Diah merasa bersyukur karena antusiasme untuk belajar menari tetap tinggi. Ia juga mendapat dukungan dari sejumlah pihak, termasuk mereka yang memberikan barang-barang untuk dijadikan hadiah, mulai dari kain tradisional sampai laptop. Meski begitu, ia mengakui belajar dengan pertemuan tatap muka tetap jauh lebih baik dan berkesan. Untuk itu ia berencana untuk menampilkan beberapa peserta untuk datang langsung bersama instruktur atau pengajar, tapi tetap ditampilkan secara virtual.
"Ini baru wacana, kita harus lihat situasi dan perkembangannya. Kita juga perhitungkan dulu berapa orang yang bisa hadir dan tempatnya juga harus pas karena mesti menjalankan protokol kesehatan," kata Diah.

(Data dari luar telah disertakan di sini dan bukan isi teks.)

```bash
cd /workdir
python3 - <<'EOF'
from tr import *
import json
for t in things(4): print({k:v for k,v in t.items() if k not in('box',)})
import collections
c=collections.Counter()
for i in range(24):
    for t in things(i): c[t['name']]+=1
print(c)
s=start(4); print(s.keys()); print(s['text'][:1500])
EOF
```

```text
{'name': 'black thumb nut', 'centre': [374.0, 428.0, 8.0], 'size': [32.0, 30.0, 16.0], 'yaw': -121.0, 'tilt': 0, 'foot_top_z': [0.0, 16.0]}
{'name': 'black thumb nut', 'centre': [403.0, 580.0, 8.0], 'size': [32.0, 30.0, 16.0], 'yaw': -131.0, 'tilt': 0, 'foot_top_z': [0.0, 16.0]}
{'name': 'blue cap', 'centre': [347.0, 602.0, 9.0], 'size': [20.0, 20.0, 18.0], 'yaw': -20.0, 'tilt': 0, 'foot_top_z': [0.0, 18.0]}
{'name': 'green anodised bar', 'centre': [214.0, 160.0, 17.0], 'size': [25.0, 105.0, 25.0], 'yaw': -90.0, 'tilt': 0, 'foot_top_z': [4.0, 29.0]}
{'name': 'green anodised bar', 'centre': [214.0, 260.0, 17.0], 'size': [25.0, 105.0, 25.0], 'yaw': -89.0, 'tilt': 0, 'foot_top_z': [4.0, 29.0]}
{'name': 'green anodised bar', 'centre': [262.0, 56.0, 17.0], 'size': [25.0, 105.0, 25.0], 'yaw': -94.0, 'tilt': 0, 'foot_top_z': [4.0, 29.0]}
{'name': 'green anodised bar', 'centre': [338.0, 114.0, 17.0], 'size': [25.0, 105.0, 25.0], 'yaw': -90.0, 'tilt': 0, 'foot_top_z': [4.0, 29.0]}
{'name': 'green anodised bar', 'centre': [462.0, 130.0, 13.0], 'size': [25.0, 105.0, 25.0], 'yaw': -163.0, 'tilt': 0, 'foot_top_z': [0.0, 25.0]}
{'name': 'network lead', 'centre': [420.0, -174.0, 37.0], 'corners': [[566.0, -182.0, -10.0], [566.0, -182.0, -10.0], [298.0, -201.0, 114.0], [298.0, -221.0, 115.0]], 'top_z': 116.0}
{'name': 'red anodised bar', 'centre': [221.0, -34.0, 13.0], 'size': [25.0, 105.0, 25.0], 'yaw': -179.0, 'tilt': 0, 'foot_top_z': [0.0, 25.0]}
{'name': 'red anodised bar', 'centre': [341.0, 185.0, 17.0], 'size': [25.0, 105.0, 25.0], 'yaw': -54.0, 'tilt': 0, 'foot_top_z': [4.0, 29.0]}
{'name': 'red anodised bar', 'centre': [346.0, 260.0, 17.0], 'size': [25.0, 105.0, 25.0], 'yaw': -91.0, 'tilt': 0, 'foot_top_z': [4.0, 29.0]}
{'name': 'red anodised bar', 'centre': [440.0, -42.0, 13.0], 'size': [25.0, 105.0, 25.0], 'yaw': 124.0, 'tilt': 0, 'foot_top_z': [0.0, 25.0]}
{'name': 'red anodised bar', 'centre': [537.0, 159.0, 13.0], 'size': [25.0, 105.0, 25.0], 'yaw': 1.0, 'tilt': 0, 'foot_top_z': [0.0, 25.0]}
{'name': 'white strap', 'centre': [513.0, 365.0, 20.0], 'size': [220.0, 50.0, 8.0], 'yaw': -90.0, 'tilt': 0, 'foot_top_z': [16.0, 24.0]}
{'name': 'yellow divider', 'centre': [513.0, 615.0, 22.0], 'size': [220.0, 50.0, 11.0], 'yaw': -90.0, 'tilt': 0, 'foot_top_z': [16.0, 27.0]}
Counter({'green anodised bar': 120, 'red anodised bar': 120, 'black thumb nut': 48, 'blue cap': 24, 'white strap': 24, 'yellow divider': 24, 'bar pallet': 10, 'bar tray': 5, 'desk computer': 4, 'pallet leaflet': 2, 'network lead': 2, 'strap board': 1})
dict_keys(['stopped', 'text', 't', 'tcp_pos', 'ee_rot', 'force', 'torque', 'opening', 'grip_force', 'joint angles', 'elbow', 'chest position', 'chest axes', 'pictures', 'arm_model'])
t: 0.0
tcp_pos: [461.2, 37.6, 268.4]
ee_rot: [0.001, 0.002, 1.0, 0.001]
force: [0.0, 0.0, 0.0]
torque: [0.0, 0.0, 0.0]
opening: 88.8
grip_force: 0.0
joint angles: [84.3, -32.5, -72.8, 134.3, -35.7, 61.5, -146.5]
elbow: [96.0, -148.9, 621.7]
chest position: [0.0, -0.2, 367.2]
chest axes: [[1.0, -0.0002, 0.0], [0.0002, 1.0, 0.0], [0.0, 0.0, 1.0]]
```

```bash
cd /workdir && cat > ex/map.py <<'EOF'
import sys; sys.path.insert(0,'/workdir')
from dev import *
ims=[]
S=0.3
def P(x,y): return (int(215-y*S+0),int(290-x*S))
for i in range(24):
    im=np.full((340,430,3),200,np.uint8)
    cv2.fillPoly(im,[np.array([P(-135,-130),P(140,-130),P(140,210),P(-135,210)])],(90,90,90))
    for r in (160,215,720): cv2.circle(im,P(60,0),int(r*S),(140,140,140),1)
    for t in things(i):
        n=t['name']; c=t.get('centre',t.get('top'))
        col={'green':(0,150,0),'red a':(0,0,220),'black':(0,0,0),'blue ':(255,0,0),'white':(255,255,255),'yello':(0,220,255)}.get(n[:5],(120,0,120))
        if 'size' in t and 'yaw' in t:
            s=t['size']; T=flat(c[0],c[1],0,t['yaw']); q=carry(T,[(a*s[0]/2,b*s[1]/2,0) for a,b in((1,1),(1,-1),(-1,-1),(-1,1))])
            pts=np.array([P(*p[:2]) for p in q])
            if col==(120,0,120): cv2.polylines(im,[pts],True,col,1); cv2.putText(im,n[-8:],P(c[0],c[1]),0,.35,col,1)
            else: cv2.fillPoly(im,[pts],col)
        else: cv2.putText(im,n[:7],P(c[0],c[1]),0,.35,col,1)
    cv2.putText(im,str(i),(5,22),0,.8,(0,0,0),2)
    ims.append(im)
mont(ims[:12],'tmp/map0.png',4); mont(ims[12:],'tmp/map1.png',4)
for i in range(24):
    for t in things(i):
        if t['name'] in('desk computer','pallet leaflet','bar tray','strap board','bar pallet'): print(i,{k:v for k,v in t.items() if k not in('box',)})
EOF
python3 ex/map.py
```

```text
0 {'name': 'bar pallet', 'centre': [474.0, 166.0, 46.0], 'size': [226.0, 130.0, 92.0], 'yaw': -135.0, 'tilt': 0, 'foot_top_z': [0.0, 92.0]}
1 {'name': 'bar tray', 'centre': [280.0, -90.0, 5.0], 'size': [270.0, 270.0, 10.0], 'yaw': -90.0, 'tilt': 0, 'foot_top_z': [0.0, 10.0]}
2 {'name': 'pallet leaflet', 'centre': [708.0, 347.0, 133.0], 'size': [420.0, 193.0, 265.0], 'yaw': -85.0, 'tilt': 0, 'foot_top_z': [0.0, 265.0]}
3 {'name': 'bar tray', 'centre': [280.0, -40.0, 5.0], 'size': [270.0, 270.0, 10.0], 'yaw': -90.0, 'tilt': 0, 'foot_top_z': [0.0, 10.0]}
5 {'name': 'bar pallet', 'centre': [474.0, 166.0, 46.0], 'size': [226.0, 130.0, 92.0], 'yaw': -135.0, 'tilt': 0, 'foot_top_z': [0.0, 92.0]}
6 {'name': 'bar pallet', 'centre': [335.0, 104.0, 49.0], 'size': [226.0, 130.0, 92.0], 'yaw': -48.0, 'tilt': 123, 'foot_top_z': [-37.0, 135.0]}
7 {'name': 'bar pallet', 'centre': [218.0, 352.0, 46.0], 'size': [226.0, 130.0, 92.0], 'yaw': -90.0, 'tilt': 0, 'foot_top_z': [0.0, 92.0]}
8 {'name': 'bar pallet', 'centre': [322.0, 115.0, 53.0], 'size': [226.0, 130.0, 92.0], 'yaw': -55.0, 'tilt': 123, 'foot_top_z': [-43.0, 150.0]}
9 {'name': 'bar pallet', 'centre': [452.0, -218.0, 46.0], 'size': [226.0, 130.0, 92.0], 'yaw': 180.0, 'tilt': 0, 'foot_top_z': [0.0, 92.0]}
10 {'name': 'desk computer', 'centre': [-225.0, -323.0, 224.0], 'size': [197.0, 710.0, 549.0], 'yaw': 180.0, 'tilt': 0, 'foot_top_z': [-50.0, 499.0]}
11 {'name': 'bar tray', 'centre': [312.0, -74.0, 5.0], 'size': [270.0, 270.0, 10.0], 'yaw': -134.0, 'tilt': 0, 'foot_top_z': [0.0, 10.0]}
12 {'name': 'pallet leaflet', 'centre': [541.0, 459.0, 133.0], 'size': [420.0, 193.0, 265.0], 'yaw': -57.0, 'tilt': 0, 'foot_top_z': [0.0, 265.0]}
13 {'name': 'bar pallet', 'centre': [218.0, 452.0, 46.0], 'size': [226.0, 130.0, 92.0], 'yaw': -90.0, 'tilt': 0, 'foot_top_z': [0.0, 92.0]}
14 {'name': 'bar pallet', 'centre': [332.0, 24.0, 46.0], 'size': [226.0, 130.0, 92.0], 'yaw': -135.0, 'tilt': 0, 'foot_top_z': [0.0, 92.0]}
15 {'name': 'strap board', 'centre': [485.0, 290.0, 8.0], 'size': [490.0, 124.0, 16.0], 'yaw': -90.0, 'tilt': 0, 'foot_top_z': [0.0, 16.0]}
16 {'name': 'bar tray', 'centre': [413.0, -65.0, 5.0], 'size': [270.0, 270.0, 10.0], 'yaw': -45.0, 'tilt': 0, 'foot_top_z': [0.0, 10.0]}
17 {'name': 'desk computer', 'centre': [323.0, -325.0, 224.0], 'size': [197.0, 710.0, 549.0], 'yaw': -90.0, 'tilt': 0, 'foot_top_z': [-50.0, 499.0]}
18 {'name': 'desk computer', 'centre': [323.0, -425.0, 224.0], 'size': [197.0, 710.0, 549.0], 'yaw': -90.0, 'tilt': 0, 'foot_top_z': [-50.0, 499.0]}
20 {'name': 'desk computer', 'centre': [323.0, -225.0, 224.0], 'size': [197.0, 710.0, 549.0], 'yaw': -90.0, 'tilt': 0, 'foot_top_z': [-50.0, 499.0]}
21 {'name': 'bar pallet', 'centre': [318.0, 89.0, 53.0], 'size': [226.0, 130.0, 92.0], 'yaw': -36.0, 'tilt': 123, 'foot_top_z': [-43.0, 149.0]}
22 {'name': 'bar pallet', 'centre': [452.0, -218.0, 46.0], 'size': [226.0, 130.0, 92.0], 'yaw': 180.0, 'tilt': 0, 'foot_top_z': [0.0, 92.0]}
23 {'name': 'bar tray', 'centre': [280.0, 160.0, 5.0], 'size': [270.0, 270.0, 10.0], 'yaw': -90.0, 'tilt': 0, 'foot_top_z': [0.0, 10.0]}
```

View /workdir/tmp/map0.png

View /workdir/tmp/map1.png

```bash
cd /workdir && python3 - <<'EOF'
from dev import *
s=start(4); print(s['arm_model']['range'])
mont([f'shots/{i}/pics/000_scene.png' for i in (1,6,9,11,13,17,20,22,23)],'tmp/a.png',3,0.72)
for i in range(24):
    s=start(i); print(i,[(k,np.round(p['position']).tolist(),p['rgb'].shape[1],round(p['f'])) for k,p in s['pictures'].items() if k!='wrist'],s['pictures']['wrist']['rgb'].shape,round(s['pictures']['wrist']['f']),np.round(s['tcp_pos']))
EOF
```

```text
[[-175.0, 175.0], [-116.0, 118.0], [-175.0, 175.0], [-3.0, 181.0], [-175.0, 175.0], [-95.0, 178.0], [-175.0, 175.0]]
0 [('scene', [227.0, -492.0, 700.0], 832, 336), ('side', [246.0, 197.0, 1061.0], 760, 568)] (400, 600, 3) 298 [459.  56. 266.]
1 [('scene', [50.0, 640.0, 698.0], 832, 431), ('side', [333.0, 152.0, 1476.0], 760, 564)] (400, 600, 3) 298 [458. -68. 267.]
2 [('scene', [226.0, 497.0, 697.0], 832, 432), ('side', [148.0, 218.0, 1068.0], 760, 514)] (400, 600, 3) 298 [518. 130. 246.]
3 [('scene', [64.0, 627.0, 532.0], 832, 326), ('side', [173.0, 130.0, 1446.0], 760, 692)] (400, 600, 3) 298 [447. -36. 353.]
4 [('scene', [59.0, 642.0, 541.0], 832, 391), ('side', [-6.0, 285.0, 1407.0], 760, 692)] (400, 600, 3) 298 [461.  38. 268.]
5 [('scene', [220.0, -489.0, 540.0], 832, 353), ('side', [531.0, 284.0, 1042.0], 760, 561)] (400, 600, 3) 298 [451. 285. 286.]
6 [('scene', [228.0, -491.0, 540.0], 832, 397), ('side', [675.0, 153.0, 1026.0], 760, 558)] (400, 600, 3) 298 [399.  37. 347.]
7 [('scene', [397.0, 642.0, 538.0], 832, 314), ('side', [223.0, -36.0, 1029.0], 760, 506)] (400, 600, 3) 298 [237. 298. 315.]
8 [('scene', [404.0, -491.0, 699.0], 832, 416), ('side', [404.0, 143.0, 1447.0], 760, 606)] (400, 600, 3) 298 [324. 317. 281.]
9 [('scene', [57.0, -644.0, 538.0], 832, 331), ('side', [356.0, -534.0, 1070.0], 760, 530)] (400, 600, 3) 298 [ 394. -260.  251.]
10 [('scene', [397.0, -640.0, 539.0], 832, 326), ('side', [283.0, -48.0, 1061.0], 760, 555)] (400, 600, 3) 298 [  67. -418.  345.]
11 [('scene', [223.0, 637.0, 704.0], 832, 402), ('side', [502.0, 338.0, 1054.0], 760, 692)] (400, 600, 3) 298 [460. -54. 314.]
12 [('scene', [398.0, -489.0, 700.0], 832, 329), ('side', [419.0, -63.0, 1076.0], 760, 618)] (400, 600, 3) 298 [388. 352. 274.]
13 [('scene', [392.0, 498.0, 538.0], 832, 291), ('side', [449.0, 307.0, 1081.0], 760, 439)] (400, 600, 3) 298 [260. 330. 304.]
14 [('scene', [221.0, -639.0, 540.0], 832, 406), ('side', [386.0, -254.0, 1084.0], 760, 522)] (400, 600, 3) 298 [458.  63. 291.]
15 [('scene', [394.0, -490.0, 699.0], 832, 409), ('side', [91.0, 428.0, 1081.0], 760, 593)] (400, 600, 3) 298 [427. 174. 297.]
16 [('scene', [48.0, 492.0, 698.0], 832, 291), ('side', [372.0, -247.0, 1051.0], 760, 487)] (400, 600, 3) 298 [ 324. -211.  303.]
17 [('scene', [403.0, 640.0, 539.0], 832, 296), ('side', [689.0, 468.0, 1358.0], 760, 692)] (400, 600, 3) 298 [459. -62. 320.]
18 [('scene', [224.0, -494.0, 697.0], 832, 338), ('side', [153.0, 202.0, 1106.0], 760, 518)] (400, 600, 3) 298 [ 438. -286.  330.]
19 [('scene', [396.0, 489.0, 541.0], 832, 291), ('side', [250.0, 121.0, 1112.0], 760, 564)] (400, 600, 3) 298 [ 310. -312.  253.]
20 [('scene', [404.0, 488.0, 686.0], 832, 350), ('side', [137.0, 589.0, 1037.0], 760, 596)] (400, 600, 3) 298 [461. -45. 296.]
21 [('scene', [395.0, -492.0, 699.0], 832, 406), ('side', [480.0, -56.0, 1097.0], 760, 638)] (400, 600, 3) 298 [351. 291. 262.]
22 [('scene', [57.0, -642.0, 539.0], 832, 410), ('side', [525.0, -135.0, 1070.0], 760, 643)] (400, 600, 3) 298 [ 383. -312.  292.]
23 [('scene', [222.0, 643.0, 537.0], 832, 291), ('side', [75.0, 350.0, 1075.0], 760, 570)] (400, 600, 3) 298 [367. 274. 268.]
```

Selain itu, di masa pandemi ini sulit untuk mengadakan pementasan atau tampil di acara kesenian lainnya yang menampilkan tari-tarian.
"Makanya para pengajar tari kita juga punya profesi lain, ada yang punya usaha dan ada juga yang dokter. Menggantungkan hidup sepenuhnya dari seni apalagi di saat ini memang agak sulit ya. Tapi kita tetap optimis, apalagi banyak orang punya passion besar di bidang seni, meski profesi utamanya bukan seniman. Itu yang bikin kita tetap bersemangat," pungkas Diah.